Spalding was here. She had seen him behind the windows of his old house, just fleetingly. Out of cowardice she had fooled herself into thinking it was the figure of some domestic helper there. She had felt his presence and could feel it still. He could not hurt her, she did not think. The attempt to crush the life out of her on the road in Northumberland had been the first and last he had been able to make. He could not hurt her because all his power was consumed at present by his efforts to lure back his boat. He was subduing and bewildering Martin and his father. He was somehow blocking the vessel’s bristling array of instruments. He was shifting, by some demonic sorcery, seventy tons of wood and steel with some urgency through the silent ocean. But when he got aboard the Dark Echo, with Magnus and Martin in thrall to him, she felt that he would be powerful again. He would flex the insectile muscles Jane had spoken of with such distaste. And then, at his leisure, she supposed that he would take delight and relish in dealing finally with her.

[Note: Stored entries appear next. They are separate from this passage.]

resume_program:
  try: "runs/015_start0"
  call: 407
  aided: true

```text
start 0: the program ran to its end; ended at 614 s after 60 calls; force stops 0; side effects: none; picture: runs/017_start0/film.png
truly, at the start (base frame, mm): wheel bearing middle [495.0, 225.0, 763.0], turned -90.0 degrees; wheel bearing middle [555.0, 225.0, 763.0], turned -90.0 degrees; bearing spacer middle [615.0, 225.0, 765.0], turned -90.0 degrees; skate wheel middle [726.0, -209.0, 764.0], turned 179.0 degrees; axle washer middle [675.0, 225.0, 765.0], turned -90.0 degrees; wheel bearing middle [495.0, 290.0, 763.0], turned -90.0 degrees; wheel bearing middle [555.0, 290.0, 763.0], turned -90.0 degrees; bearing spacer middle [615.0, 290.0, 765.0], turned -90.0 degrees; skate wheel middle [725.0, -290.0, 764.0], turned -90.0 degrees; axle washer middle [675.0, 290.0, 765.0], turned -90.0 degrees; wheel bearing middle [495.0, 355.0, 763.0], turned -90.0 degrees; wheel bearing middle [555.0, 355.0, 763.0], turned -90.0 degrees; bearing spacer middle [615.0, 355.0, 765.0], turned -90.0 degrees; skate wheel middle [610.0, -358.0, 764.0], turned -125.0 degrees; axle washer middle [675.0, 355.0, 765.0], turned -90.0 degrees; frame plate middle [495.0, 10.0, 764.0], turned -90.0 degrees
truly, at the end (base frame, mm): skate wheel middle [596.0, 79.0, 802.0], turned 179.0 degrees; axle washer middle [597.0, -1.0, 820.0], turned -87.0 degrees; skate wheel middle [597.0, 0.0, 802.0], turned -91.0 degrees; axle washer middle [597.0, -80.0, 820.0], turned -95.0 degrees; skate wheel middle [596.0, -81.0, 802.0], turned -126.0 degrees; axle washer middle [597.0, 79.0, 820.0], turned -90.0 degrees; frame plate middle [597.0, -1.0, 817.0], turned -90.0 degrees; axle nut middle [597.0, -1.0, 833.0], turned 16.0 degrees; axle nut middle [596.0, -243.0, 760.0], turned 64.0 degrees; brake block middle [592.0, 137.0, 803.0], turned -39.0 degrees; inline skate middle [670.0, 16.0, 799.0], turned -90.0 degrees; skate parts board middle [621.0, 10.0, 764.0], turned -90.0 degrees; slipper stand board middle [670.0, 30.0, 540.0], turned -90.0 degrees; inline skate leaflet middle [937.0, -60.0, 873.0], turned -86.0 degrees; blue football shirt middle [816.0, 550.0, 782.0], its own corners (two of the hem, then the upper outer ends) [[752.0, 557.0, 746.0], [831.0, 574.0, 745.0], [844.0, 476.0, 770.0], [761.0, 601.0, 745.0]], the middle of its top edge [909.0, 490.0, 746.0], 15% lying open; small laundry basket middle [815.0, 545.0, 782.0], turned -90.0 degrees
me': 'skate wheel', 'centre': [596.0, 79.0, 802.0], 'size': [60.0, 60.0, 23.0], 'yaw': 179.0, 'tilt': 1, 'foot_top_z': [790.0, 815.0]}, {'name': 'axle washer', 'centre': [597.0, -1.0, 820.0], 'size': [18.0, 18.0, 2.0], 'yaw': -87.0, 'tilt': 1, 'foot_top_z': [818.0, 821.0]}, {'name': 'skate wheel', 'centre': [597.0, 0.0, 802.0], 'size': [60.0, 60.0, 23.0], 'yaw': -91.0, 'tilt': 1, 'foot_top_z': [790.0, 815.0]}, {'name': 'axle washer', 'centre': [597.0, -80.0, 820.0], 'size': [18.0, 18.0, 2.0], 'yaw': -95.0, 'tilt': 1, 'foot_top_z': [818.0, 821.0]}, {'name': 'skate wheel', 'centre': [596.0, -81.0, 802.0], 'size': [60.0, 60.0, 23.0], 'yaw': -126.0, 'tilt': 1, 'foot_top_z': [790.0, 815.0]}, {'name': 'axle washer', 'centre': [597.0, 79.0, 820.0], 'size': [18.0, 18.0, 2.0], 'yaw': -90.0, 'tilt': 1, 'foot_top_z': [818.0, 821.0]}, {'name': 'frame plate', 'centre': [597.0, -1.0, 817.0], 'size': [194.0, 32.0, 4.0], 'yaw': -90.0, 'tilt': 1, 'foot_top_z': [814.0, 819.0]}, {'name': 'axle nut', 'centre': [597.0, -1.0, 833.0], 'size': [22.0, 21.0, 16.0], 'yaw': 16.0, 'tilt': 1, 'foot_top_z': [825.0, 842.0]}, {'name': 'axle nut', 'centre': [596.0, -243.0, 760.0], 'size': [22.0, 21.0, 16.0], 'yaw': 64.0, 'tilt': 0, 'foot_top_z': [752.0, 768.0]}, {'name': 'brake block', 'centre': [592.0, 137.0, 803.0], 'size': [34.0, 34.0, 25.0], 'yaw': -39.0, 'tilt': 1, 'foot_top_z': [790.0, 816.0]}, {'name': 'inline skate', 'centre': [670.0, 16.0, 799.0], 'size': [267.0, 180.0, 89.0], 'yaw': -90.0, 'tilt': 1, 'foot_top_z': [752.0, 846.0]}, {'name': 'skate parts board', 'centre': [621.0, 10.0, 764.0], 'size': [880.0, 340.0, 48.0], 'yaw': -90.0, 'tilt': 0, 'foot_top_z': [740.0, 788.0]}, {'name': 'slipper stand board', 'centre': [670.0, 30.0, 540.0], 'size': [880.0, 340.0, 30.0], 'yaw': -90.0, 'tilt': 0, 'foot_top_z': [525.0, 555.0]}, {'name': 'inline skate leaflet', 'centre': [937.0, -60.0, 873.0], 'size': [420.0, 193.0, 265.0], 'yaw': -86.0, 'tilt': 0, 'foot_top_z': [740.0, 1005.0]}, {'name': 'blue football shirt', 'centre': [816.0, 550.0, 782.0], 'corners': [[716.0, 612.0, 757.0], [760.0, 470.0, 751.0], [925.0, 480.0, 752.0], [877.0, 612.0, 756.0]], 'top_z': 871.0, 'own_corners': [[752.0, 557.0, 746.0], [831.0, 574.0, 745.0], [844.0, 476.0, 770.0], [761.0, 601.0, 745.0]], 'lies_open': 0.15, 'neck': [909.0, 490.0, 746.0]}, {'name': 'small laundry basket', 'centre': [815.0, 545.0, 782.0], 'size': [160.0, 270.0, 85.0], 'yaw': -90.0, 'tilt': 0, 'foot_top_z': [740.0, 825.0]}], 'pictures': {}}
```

She walked the short distance from the museum to the Hesketh Arms. She sat at a table and used her mobile phone to get the number for the police at Southport from directory enquiries. She asked if there was an officer designated to handle cold crimes and closed her eyes and prayed that there was.

‘How cold?’ said a jocular voice.

‘Eighty years.’

There was a pause. ‘Goodness, that is chilly. That’s not so much felony, madam, as history.’

‘It’s murder, is what it is,’ Suzanne said. Her tone must have conveyed some of the seriousness and anger she was feeling.

‘Wait a moment,’ the voice said. ‘I’ll patch you through to Mr Hodge.’

She had been hoping for a Wright or a Rimmer or a Halsall. She knew the names from her genealogy work on the northern comic. She had said a short prayer to herself in the hope of a really local man to listen to what she had to say. Hodge was about as good as she could have wished for, though. And now she silently thanked God for that. There were Hodges from around here in the Domesday Book. They had cultivated the land at Hundred End and Ormskirk a thousand years ago. The word itself was the Viking word for farmer. It helped to know the land, Suzanne thought, if you were going to be excavating it. Her appointment with Mr Hodge of the Southport Division of the Merseyside Cold Crimes Squad was made for nine thirty the following morning.